A Ballard copper-plated person was prepared on the surface of an aluminum roll (JIS A5056) having a diameter of 200 mm. Ballard copper plating includes a copper plating layer/thin silver plating layer/surface copper plating layer, and the entire thickness of the plating layer is about 200 μm. The copper-plated surface was mirror-polished, and the zirconia beads "TZ-SX-17" (TOSOH) was used for the polishing surface by using a blowing device (manufactured by Fujitsu Co., Ltd.). : 20 μm), blowing at a pressure of 0.05 MPa (gauge pressure, hereinafter synonymous), and a bead usage amount of 6 g/cm ^{2 to} cause irregularities on the surface of the aluminum roll. The obtained copper-plated aluminum roll with irregularities was subjected to chrome plating to prepare a mold G. At this time, the chrome plating thickness was set to be 6 μm. An anti-glare film was produced in the same manner as in Example 1 except that the mold A was replaced with the mold G. This anti-glare film is used as the anti-glare film G.

[evaluation result]

The results of the evaluation of the above antiglare film for the above examples and comparative examples are shown in Table 1.

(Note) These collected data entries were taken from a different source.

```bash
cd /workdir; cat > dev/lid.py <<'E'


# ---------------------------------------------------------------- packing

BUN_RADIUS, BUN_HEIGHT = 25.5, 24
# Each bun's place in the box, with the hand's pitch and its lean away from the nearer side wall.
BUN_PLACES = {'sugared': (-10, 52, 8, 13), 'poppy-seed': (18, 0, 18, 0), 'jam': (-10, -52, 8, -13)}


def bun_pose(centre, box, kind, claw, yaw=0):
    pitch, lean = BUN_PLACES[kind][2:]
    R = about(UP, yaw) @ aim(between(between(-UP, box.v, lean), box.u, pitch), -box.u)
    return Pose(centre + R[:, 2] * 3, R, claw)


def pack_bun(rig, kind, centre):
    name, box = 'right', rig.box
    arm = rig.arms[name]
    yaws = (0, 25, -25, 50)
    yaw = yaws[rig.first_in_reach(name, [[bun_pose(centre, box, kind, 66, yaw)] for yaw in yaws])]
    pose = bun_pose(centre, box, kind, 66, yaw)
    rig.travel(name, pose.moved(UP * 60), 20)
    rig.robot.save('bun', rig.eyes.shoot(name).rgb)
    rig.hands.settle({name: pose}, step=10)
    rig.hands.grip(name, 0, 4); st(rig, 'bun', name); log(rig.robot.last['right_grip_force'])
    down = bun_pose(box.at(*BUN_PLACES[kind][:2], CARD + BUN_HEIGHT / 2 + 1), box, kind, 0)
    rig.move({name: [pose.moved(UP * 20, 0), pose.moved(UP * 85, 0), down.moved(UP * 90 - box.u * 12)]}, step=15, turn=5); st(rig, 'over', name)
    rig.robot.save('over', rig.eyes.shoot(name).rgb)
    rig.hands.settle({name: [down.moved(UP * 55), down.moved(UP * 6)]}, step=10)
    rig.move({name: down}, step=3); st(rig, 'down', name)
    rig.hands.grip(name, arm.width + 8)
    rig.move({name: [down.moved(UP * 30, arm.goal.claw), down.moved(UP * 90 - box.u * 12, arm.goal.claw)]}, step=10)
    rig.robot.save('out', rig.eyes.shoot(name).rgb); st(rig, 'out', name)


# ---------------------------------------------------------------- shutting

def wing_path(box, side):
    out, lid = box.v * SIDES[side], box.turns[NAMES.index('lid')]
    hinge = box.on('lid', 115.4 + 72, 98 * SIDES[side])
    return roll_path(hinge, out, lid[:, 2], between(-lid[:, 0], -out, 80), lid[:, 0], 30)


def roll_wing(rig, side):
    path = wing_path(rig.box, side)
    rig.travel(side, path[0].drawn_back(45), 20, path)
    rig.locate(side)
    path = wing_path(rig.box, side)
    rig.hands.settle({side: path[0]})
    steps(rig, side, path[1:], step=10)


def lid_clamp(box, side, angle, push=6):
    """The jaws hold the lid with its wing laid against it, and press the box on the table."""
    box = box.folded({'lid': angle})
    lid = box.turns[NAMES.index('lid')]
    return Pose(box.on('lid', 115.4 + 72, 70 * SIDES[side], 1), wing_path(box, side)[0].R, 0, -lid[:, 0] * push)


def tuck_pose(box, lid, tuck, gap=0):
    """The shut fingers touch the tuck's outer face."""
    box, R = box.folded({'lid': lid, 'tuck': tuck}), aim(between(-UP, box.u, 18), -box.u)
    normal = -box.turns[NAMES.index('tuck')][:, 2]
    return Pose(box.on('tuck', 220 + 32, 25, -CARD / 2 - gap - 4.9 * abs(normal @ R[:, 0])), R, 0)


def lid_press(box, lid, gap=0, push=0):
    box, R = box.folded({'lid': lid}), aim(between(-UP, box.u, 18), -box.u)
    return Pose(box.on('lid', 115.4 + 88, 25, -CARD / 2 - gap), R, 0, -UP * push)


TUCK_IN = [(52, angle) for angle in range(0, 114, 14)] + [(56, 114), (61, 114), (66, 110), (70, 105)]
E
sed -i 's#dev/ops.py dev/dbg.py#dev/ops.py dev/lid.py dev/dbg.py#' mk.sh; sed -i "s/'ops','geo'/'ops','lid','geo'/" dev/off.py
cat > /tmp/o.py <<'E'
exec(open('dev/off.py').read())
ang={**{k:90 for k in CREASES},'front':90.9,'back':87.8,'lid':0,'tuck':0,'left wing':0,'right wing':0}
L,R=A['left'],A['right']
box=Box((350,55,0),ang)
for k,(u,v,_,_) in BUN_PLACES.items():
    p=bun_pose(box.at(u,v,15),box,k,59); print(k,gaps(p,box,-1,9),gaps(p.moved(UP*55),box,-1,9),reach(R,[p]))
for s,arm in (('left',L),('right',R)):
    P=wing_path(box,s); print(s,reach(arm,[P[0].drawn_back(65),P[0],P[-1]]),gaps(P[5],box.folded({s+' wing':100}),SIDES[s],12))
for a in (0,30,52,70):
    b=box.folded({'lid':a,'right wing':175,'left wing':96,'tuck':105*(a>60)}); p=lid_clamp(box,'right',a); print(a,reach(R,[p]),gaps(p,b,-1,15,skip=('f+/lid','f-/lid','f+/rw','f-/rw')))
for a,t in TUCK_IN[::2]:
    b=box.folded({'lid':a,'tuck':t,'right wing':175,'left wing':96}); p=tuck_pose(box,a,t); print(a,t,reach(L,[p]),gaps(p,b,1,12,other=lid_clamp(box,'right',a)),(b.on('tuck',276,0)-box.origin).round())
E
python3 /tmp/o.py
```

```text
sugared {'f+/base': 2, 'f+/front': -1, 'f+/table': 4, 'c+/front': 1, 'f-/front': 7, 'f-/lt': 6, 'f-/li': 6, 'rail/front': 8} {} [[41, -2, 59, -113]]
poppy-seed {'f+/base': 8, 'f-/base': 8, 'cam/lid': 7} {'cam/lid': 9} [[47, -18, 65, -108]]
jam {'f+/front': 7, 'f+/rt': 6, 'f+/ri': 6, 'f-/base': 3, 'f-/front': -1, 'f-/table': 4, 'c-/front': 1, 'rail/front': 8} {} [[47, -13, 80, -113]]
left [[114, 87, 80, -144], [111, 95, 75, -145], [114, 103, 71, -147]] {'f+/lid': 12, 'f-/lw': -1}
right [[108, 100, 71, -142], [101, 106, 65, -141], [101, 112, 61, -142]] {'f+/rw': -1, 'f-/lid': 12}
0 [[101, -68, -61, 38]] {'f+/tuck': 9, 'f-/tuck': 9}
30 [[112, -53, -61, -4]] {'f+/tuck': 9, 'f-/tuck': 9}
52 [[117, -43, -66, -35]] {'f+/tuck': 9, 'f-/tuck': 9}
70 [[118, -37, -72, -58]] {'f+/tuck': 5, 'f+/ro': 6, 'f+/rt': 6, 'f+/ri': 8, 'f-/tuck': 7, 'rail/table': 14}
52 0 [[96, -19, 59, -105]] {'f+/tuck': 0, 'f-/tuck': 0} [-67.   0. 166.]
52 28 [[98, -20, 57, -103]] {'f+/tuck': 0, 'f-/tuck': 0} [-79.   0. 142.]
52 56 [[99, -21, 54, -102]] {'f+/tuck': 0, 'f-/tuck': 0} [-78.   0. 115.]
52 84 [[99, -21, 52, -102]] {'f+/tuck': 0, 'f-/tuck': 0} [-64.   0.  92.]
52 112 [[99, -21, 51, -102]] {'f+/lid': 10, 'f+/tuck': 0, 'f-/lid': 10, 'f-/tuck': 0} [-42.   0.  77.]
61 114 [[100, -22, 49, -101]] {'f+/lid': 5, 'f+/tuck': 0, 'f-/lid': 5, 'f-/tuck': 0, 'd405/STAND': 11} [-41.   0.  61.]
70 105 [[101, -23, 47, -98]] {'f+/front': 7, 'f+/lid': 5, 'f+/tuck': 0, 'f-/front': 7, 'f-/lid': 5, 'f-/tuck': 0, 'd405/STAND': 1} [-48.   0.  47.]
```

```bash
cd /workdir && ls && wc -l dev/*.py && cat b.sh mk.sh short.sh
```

The anti-glare films A to C (Examples 1 to 3) satisfying the requirements of the present invention have an excellent anti-glare property regardless of the front or the tilt even if the haze is low in haze, and the whitening and glare suppressing effects are sufficient. By. On the other hand, the anti-glare film D (Comparative Example 1) was whitened. The antiglare film E (Comparative Example 2) was insufficient in antiglare property when observed obliquely. The anti-glare film F (Comparative Example 3) is susceptible to glare. The anti-glare film G (Comparative Example 4) had insufficient anti-glare property when observed obliquely.

(industrial availability)

The anti-glare film of the present invention can be used for an image display device such as a liquid crystal display.

1‧‧‧Anti-glare film

2‧‧‧Small bumps

5‧‧‧Main normal direction

101‧‧‧ Transparent support

102‧‧‧Anti-glare layer

103‧‧‧Virtual plane

Claims (2)

An anti-glare film comprising a transparent support and an anti-glare layer having a fine surface concavo-convex shape formed thereon, wherein the anti-glare film has a full haze of 0.1% or more and 3% or less, and the surface haze system is 0.1% or more and 2% or less, the surface unevenness is such that the kurtosis Rku of the roughness curve is 4.9 or less, and the power spectrum of the elevation satisfies the following conditions (1) to (3): (1) The spatial frequency is 0.01 μm. ^-1 intensity I (0.01) is 2 μm ⁴ or more and 10 μm ⁴ or less; (2) spatial frequency 0.02 μm ^-1 intensity I (0.02) is 0.1 μm ⁴ or more and 1.5 μm ⁴ or less; and (3) space the frequency of 0.1μm ^-1 intensity I (0.1) based 0.0001μm ⁴ or more and 0.01μm ⁴ or less. The anti-glare film according to claim 1, wherein the penetration clarity measured by using five kinds of optical combs having a width of 0.125 mm, 0.25 mm, 0.5 mm, 1.0 mm, and 2.0 mm in the dark portion and the bright portion is used. And the Tc is more than 375%, and the sum of the reflection resolutions measured by the light incident angle of 45° is used for the four types of optical combs having the width of the dark portion and the bright portion of 0.25 mm, 0.5 mm, 1.0 mm, and 2.0 mm. The system is 180% or less, and the sum of the reflection resolutions measured by the four kinds of optical combs of the dark portion and the bright portion having the widths of 0.25 mm, 0.5 mm, 1.0 mm, and 2.0 mm and the light incident angle of 60° is Rc (60). 240% or less.